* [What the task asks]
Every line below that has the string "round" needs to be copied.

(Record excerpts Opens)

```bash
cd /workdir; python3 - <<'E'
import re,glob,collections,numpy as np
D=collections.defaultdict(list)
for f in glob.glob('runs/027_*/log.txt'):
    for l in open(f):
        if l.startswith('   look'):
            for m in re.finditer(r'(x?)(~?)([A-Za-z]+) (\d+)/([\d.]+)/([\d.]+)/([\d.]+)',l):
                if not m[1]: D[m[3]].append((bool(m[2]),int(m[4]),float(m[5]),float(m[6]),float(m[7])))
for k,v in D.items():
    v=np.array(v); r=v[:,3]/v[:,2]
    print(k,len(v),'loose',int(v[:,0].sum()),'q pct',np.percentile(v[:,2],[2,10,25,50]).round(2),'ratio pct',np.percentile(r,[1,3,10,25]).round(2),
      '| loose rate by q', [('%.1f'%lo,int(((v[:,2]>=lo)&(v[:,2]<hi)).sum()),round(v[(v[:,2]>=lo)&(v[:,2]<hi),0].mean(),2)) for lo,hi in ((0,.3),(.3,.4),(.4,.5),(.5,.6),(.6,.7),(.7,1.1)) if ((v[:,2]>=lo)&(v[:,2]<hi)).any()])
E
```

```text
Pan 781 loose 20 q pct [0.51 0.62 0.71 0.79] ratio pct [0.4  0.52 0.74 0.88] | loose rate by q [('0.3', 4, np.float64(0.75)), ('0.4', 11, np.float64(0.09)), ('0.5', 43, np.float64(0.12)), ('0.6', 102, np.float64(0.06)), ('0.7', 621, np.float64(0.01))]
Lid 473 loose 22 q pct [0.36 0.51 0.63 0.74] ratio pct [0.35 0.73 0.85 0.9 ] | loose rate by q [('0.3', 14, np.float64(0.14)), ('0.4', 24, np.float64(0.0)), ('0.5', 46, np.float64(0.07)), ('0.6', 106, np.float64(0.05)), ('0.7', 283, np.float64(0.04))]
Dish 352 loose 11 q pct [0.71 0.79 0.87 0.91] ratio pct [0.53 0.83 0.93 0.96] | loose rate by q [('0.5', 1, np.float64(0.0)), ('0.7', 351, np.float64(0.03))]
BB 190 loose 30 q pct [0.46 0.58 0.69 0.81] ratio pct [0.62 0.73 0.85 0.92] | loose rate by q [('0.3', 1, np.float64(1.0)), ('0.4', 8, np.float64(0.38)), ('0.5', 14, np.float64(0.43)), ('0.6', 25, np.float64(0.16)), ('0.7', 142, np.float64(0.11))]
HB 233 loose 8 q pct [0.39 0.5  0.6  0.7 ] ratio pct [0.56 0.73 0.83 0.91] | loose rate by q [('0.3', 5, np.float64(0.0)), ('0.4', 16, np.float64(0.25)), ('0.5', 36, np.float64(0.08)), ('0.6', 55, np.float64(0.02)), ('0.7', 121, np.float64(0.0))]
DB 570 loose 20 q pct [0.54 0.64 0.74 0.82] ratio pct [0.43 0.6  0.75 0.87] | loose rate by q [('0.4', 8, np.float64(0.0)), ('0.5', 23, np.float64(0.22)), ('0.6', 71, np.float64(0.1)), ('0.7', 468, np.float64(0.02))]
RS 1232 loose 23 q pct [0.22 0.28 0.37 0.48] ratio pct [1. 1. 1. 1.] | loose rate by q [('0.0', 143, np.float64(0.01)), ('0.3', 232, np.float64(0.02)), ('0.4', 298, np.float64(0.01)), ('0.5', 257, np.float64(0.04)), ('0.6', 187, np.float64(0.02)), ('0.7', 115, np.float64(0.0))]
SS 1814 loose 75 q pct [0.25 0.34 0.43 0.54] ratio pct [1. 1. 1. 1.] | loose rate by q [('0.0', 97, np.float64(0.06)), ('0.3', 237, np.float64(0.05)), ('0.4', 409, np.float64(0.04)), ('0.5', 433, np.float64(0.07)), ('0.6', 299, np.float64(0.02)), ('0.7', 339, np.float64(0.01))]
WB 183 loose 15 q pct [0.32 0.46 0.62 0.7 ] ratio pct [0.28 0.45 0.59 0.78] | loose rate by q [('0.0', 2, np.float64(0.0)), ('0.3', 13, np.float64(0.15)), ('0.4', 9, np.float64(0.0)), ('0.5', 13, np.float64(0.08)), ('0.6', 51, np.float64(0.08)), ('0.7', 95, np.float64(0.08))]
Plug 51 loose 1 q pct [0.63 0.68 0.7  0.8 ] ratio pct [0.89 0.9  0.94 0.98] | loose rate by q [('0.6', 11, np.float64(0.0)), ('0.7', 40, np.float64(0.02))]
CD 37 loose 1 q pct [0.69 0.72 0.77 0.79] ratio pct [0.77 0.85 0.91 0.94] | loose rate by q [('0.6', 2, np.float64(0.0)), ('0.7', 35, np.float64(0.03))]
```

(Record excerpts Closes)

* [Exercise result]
    print(k,len(v),'loose',int(v[:,0].sum()),'q pct',np.percentile(v[:,2],[2,10,25,50]).round(2),'ratio pct',np.percentile(r,[1,3,10,25]).round(2),
      '| loose rate by q', [('%.1f'%lo,int(((v[:,2]>=lo)&(v[:,2]<hi)).sum()),round(v[(v[:,2]>=lo)&(v[:,2]<hi),0].mean(),2)) for lo,hi in ((0,.3),(.3,.4),(.4,.5),(.5,.6),(.6,.7),(.7,1.1)) if ((v[:,2]>=lo)&(v[:,2]<hi)).any()])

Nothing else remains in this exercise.